Curveball Command Could Explain Jon Lester’s Recent Woes

You know Jon Lester’s trademark curveball? It’s the pitch that looks like a fastball but evades bats by diving out of the zone. Here, let me remind you what the wipe-out offering looks like.

But there’s something noticeably off about Lester’s curve this season, which might be one reason why his K/9 in 2018 is nearly two full strikeouts lower than previous seasons. Specifically, there are two differences between Lester’s breaking pitch in 2018 as compared to what we’ve seen in the previous two seasons.

Difference #1

Lester is throwing curves to different parts of the zone this season. In the past, he would spike it down and off the plate, making batters whiff hopelessly. You can immediately see in the below heat map that he almost exclusively flipped curves down and outside the zone over the 2015-17 seasons.

Jon Lester's 2015-2017 Curveball Heatmap

But in 2018, he’s spun the pitch toward the right portion of the plate and inside the strike zone.

Jon Lester's 2018 Curveball Heatmap

I hate even typing this because I feel like I’m going to get struck by lightning while talking about Jon Lester’s curveball inefficiency. But the reality is he’s inducing only about half as many whiffs this season than previous seasons.

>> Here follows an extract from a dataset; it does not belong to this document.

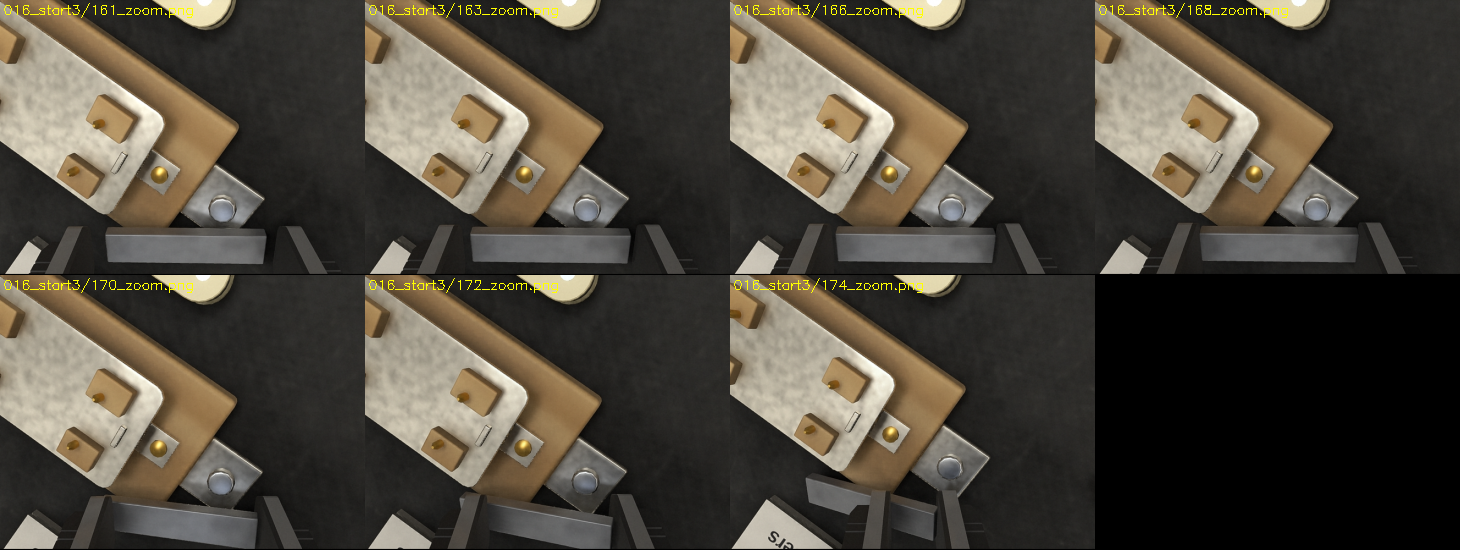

And since he hasn’t been able to fool batters with the curve, his overall whiff rate is almost 8 percent worse this season. That means more more opportunities for batters to knock in runs. You get the idea, so I don’t need to go on about why Lester getting fewer whiffs is bad.

Difference #2

Even though Lester is not making batters whiff anymore, he’s actually throwing curves with more horizontal movement (negative numbers in below graph = more movement).

And  Lester is also throwing curves with a touch more spin (2018: 2541 RPM; 2017: 2511 RPM).

Final thoughts

You might be concerned about Lester’s last few shaky outings, but I’m not losing sleep over it. Most important is he’s not showing signs of injury because his velocity is still strong and he’s had long stretches of success recently. For whatever reason, he’s not throwing curves to the regions in which historically have induced more whiffs, and I wonder why that’s the case.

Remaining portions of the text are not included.